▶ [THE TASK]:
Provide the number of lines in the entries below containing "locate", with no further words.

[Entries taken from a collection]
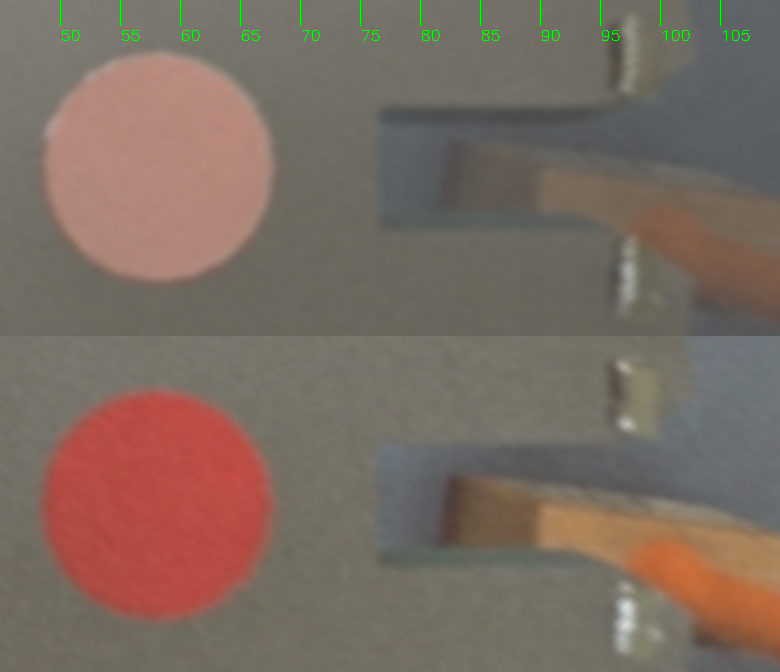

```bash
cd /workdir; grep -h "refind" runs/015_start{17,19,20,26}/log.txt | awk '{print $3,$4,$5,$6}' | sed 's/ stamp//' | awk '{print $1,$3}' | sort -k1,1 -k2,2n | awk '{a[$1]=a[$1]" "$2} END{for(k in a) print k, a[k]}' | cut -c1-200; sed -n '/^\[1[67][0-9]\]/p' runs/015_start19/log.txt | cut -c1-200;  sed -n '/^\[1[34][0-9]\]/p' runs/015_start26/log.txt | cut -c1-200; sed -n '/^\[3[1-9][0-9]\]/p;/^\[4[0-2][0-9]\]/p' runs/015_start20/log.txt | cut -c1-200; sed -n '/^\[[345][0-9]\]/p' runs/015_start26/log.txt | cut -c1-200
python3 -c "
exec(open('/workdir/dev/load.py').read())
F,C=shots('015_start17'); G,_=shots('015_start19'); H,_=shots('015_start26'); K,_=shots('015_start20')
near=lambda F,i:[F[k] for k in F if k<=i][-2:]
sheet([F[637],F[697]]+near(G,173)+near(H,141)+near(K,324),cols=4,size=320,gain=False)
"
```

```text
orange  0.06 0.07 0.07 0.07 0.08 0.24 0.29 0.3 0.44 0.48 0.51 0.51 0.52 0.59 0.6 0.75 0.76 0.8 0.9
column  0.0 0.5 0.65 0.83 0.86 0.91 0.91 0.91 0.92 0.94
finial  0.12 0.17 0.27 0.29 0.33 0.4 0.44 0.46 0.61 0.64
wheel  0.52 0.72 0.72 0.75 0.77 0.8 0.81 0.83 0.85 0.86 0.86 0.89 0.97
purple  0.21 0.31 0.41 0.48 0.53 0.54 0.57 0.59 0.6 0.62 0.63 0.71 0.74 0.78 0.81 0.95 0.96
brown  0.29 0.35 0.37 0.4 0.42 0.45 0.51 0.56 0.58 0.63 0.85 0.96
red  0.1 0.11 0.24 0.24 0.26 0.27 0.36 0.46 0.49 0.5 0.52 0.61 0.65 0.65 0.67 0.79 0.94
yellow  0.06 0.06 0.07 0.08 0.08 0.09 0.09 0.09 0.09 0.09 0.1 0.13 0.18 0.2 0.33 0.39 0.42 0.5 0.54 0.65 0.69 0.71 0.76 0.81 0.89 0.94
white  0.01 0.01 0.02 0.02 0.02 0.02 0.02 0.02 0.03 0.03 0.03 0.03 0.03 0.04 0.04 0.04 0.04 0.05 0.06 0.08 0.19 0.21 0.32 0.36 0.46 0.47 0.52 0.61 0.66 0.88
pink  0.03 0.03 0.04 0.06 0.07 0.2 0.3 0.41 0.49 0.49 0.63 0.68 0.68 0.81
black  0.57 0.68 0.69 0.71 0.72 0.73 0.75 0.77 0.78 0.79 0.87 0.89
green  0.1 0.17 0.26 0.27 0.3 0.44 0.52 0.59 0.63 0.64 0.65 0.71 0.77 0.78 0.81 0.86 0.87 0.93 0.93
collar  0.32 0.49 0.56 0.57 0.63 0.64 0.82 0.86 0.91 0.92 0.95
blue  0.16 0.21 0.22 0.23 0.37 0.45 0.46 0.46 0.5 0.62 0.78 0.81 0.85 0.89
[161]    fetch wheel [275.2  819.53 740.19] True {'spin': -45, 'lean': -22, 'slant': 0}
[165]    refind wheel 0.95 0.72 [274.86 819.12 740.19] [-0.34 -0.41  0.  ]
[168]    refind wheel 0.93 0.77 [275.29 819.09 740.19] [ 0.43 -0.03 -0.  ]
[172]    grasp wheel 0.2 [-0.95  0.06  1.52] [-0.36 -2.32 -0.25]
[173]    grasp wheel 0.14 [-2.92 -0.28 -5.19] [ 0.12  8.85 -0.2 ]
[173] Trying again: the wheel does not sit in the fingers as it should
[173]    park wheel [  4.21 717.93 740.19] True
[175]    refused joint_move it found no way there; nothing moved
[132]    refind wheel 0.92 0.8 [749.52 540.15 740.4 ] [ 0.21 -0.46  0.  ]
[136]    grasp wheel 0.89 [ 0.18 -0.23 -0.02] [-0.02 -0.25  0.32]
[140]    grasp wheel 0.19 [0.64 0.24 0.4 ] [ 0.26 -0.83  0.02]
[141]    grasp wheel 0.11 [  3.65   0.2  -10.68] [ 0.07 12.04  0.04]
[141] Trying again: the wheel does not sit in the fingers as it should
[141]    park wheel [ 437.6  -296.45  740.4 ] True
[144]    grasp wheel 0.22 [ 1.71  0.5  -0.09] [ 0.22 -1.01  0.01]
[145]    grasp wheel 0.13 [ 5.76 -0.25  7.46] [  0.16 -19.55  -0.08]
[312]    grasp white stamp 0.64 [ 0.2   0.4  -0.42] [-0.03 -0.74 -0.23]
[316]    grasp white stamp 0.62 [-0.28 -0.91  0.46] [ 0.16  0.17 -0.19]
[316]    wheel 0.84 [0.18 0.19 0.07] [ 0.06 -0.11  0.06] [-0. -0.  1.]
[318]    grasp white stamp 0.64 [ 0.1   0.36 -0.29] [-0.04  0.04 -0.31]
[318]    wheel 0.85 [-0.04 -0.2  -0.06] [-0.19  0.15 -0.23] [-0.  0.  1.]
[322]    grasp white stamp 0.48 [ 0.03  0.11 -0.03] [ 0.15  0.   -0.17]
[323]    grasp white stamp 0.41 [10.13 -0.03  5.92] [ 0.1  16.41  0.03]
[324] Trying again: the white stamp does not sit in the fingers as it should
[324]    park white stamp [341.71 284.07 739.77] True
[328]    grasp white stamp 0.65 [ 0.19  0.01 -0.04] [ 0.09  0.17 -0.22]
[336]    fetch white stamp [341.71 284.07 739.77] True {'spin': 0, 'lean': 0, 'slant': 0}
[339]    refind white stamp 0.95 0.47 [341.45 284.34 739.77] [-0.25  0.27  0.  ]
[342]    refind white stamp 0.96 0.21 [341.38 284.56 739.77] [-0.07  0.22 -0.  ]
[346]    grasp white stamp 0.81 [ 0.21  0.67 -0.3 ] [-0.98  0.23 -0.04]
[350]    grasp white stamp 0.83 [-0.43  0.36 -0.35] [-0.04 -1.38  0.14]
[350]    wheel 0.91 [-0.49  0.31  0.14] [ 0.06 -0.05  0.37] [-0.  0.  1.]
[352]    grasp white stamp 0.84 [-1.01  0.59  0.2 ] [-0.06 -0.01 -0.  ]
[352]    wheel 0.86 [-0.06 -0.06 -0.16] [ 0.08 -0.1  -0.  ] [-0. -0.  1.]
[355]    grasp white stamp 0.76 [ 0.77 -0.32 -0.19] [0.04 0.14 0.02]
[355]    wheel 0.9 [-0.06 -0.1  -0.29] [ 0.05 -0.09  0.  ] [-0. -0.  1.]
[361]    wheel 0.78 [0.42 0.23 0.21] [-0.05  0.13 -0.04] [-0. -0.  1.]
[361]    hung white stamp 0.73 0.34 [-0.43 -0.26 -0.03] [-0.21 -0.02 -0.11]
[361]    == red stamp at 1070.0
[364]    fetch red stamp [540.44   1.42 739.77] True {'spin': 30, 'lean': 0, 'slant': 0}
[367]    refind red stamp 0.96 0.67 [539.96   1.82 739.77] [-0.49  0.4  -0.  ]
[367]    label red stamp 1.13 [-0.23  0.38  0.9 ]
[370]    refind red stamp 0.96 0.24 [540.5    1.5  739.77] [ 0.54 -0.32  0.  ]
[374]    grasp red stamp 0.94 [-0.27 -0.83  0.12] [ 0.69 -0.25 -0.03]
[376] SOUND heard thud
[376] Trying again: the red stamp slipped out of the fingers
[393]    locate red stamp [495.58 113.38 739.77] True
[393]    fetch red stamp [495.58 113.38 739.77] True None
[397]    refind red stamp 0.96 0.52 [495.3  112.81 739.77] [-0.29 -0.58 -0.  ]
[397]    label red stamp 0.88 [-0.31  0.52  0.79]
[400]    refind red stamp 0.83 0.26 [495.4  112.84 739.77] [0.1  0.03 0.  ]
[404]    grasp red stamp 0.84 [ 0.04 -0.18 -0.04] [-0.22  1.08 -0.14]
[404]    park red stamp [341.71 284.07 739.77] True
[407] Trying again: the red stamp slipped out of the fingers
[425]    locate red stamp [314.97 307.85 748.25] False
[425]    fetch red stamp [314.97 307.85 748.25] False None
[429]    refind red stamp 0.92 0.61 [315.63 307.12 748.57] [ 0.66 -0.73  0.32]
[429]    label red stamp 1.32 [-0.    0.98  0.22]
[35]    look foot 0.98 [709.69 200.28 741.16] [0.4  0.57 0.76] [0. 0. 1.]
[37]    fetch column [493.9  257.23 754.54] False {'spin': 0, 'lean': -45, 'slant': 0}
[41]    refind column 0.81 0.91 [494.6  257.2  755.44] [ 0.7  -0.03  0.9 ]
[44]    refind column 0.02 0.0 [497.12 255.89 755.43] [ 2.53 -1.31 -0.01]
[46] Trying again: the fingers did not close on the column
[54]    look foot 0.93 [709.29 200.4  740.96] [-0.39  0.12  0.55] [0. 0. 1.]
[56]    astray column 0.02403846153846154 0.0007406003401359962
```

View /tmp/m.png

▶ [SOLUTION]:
2